Numa declaração à Nação através a partir do Palácio da Cidade Alta, o Chefe de Estado afirmou que já não é hora de "apontar o dedo uns aos outros procurando culpados" porque agora "importa que cada um assuma as suas responsabilidades na parte que lhe cabe".

João Lourenço lembrou o processo que teve início em 2019, com a criação, por despacho Presidencial, da Comissão para a Reconciliação em Memória das Vítimas dos Conflitos Políticos de 1975 a 2002 e que hoje resultou na criação de condições para este "passo importante" que hoje teve lugar e que passou pelo pedido de perdão às vítimas, que era uma das principais reivindicações dos descendentes das vítimas do 27 de Maio de 1977.

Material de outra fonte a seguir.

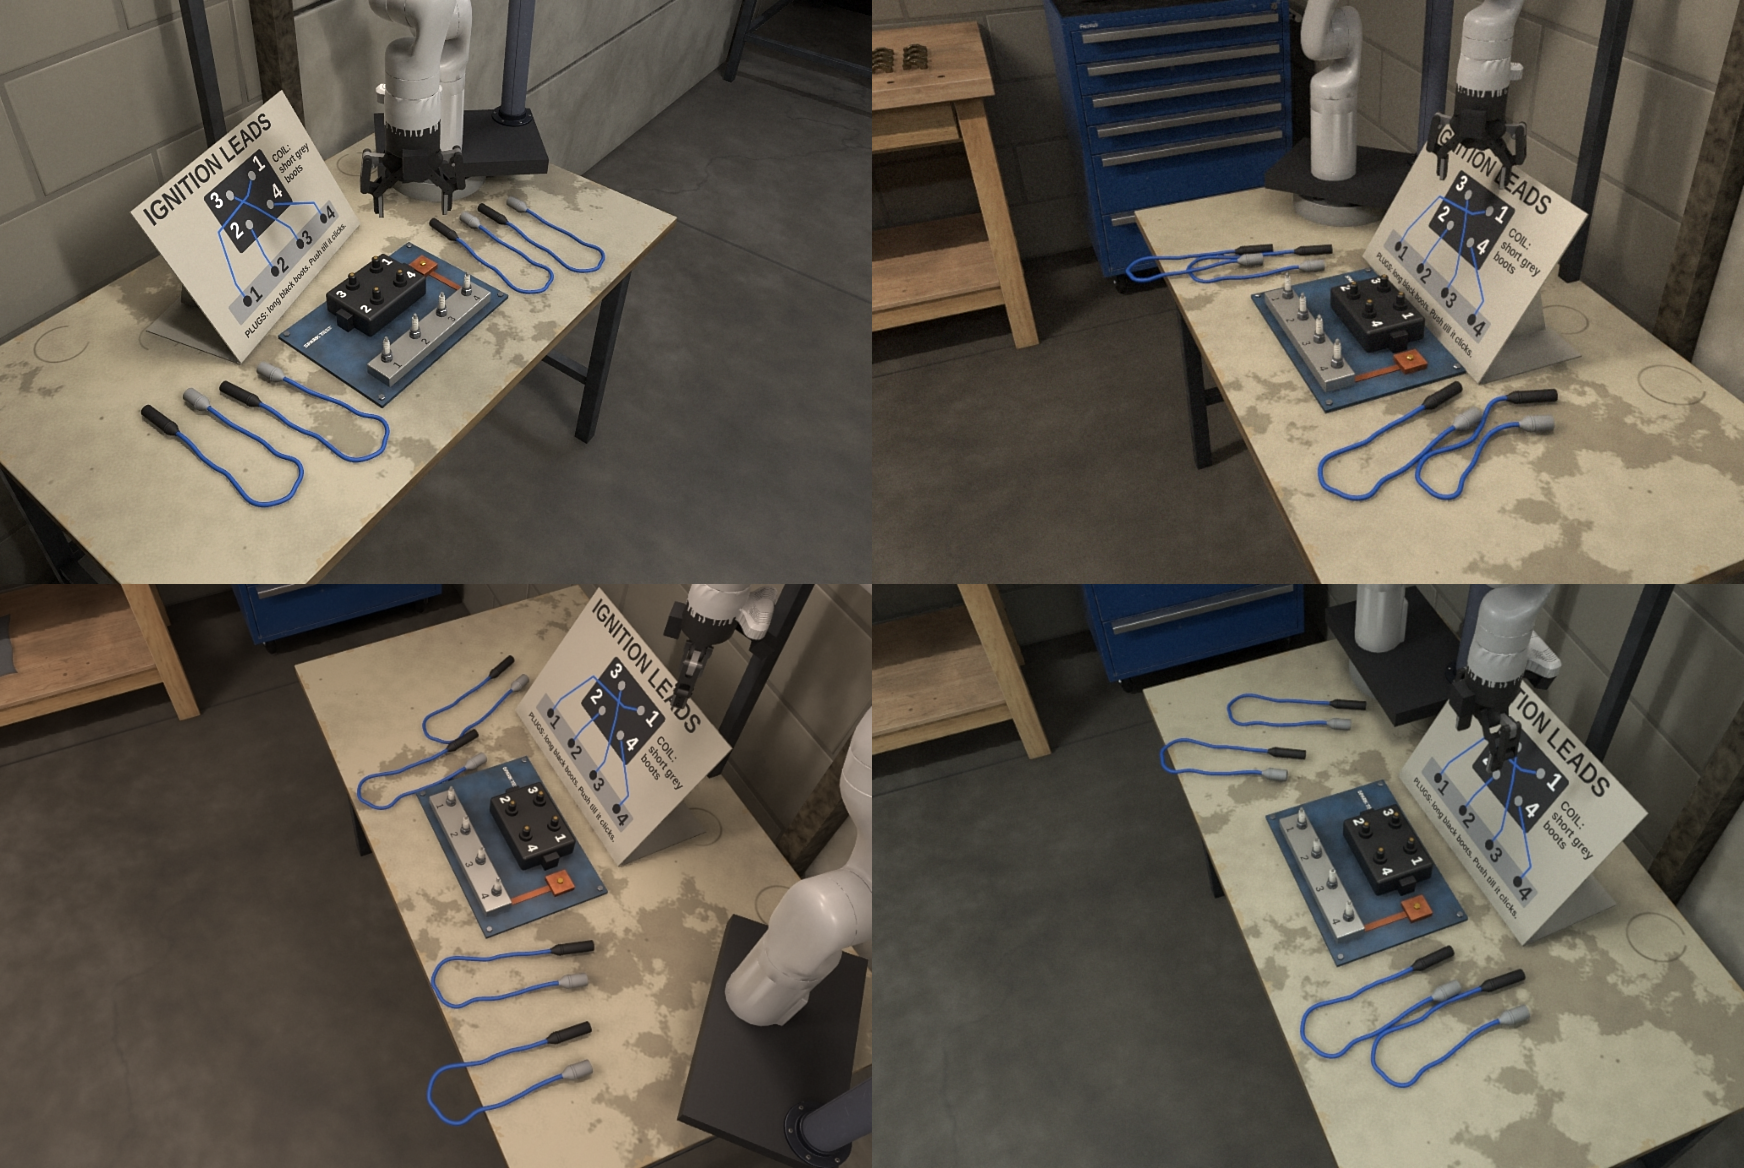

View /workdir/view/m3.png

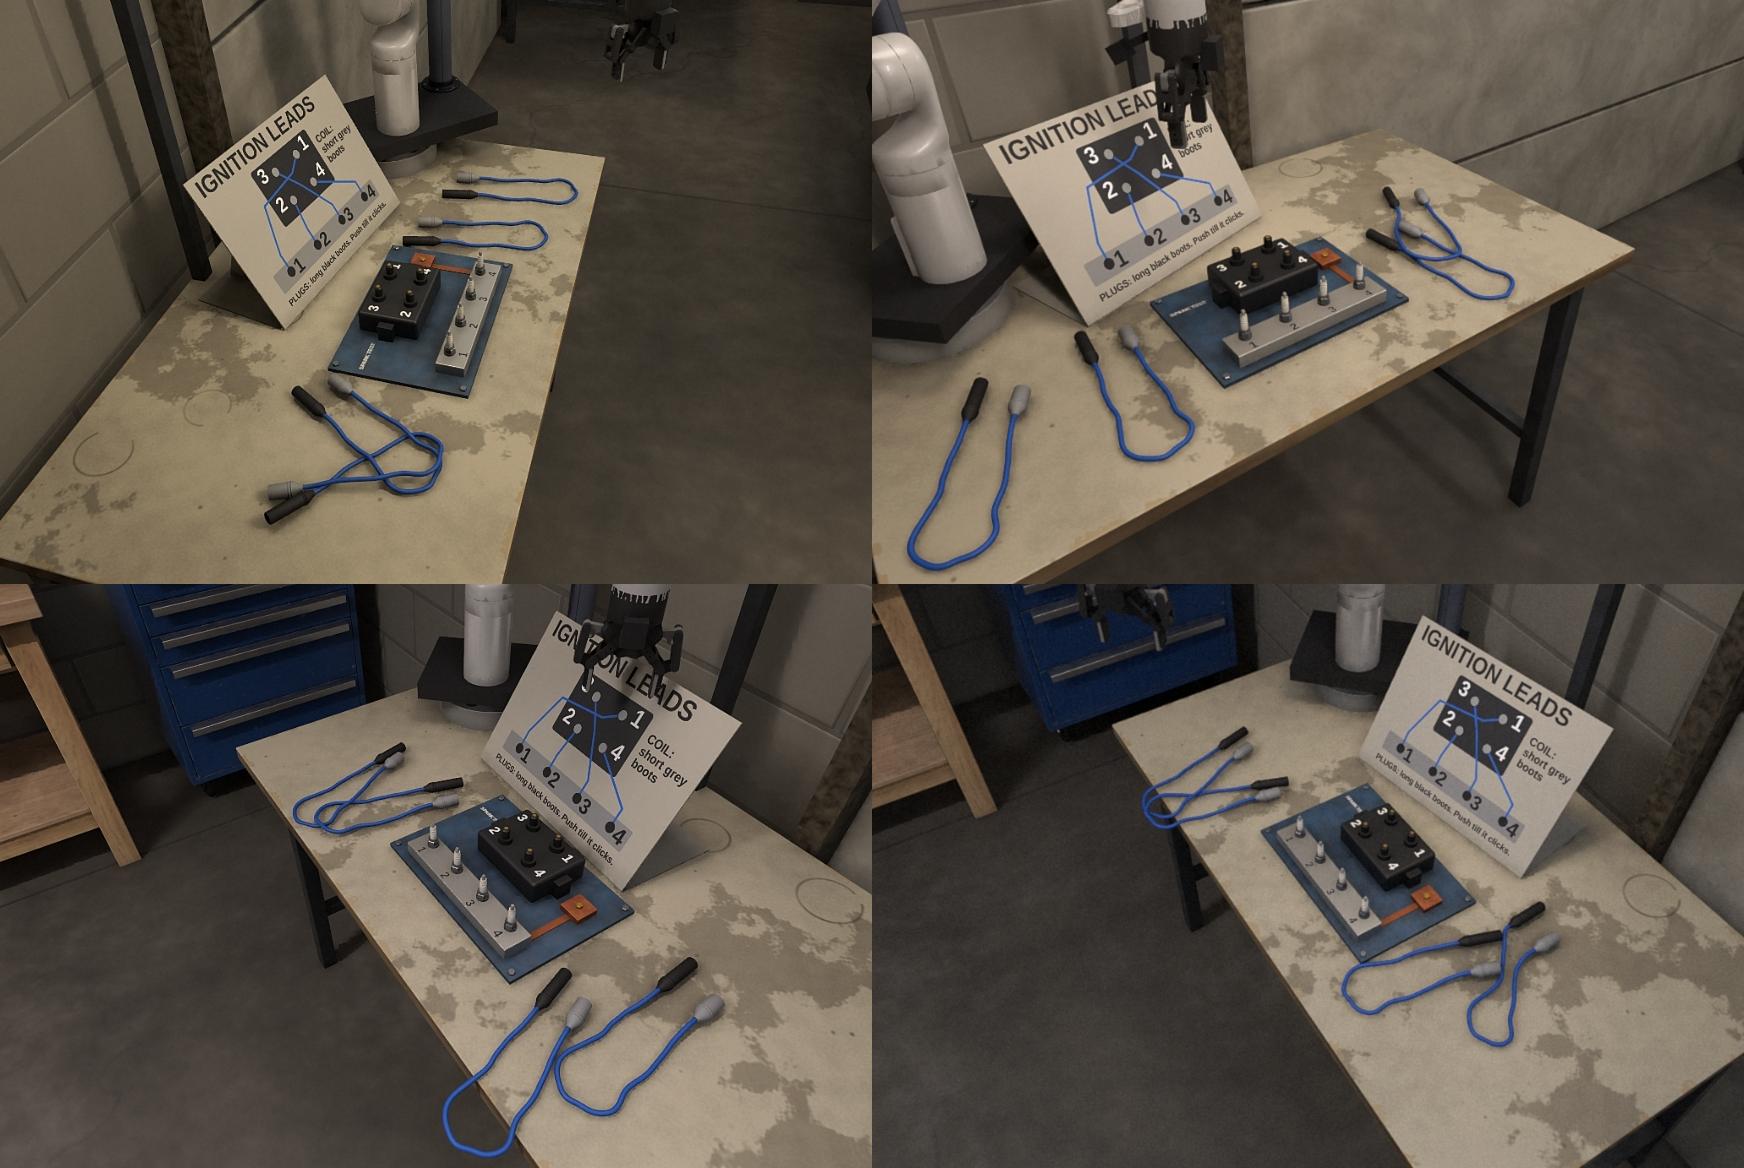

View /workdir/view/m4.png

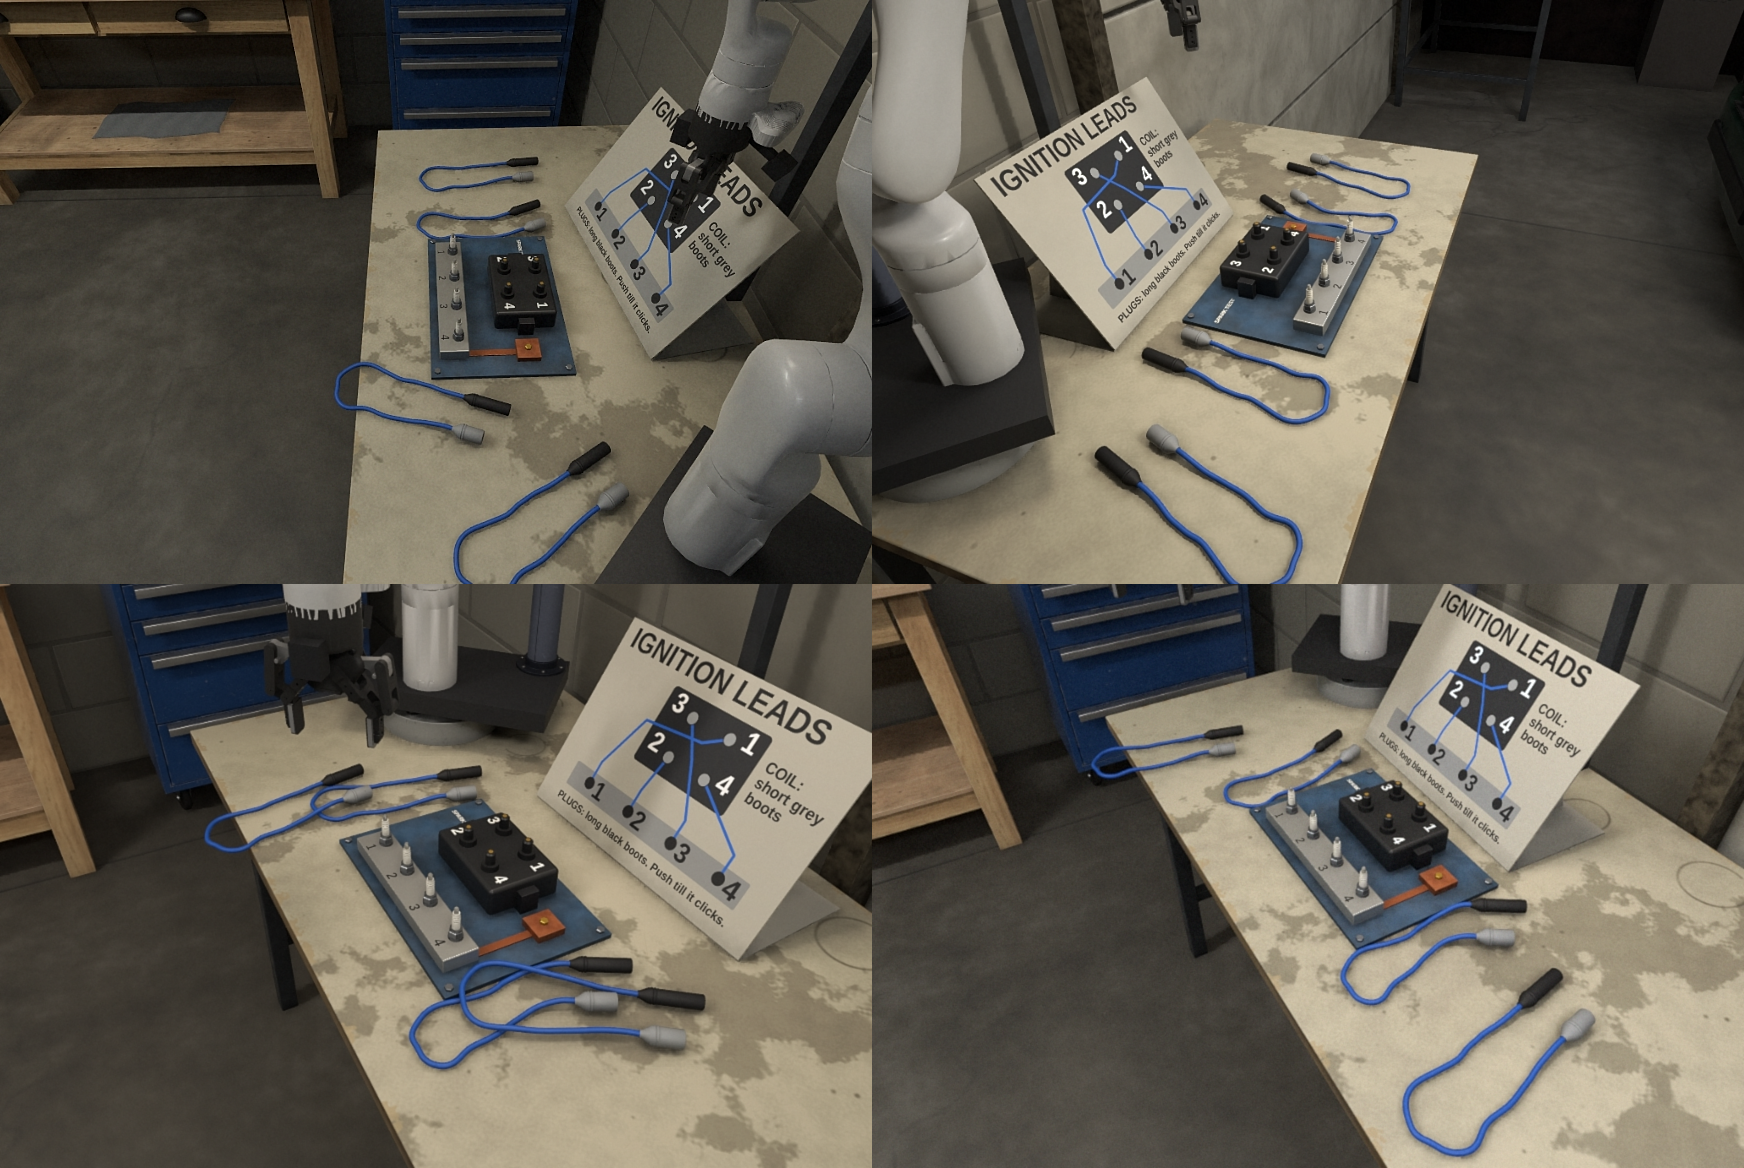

"É assim que imbuídos deste espirito, vimos, perante as vitimas destes conflitos e dos angolanos em geral, pedir humildemente em nome do Estado angolano as nossas desculpas publicas e o perdão pelo grande mal que foram as execuções naquela altura e naquelas circunstâncias", disse João Lourenço.

"Este pedido publico de desculpas e de perdão não se resume a simples palavras, ele reflecte o nosso sincero arrependimento e vontade de pôr fim à angustia que ao longo destes anos as famílias carregam consigo por falta de informação sobre o destino dado aos seus entes queridos", adiantou.

João Lourenço acrescentou ainda que já na quinta-feira, 27 de Maio, quando passam 44 anos dos trágicos acontecimentos, terá início simbolicamente a entrega das primeiras certidões de óbito *as famílias das vítimas do 27 de Maio de 1977.

Também terá início, juntou o Presidente da República, o início da busca pela localização e posterior entrega às famílias dos restos mortais de algumas das figuras históricas que pereceram nos acontecimentos de há 44 anos, incluindo, entre outros, os restos mortais de Nito Alves, que liderou a intentona frustrada, Monstro Imortal, Sita Valles ou Zé Van Dúnen, bem como os militares da 9ª Brigada, do Destacamento Feminino ou ainda da DISA.

Uma radiografia histórica

João Lourenço começou esta intervenção dirigida à Nação lembrando aqueles "trágicos acontecimentos que enlutaram o País a 27 de Maio de 1977, quando passavam apenas dois anos da independência nacional" pela qual tantos lutaram.

E sublinhou que nessa altura "ninguém imaginava que as divisões internas dos movimentos de libertação seriam transportadas para o interior do País no pós independência com consequências tão trágicas que deixaram feridas nos corações dos angolanos" até hoje.

E trouxe à memória aquele momento em que "um grupo de cidadãos organizados realizou uma tentativa de frustrada de golpe de Estado matando altas figuras do poder instituído, incluindo militares e civis", acrescentando que, "no intuito da reposição da ordem constitucional, teve lugar uma "reacção desproporcionada e levada ao extremo" das autoridades de então, tendo sido "realizadas execuções sumárias de um número indeterminado de cidadãos, muitos deles inocentes".

Face a essa memória trágica para Angola, Lourenço notou que "a postura de um Estado deve ser sempre que possível ponderada e comedida pelas responsabilidades maiores que tem na defesa da Constituição e da vida humana".

E, nesse contexto, sublinhou que Angola tem, "nos último anos, vindo a desempenhar na região um papel de promotor da paz, do dialogo apaziguador em conflitos internos e entre Estados", mas defendeu que se esse papel diplomático é importante, "é ainda mais importante trabalhar continuamente para sarar em definitivo as feridas prevalecentes dos (seus) próprios conflitos políticos".

E é nessa linha de pensamento que o Presidente da República lembrou que em 2019 teve lugar um momento fundamental para consolidar o processo de reconciliação que começou em 2002, com a criação da Comissão para a Reconciliação em Memória das Vítimas dos Conflitos Políticos que ocorreram entre 1975, ano da independência, e 2002, ano em que terminou o conflito armado.

E regozijou-se pelo facto de agora ser claro que o cepticismo que existia em 2019 foi dando lugar à esperança de que se tratasse de um processo sério, como agora se conclui sê-lo.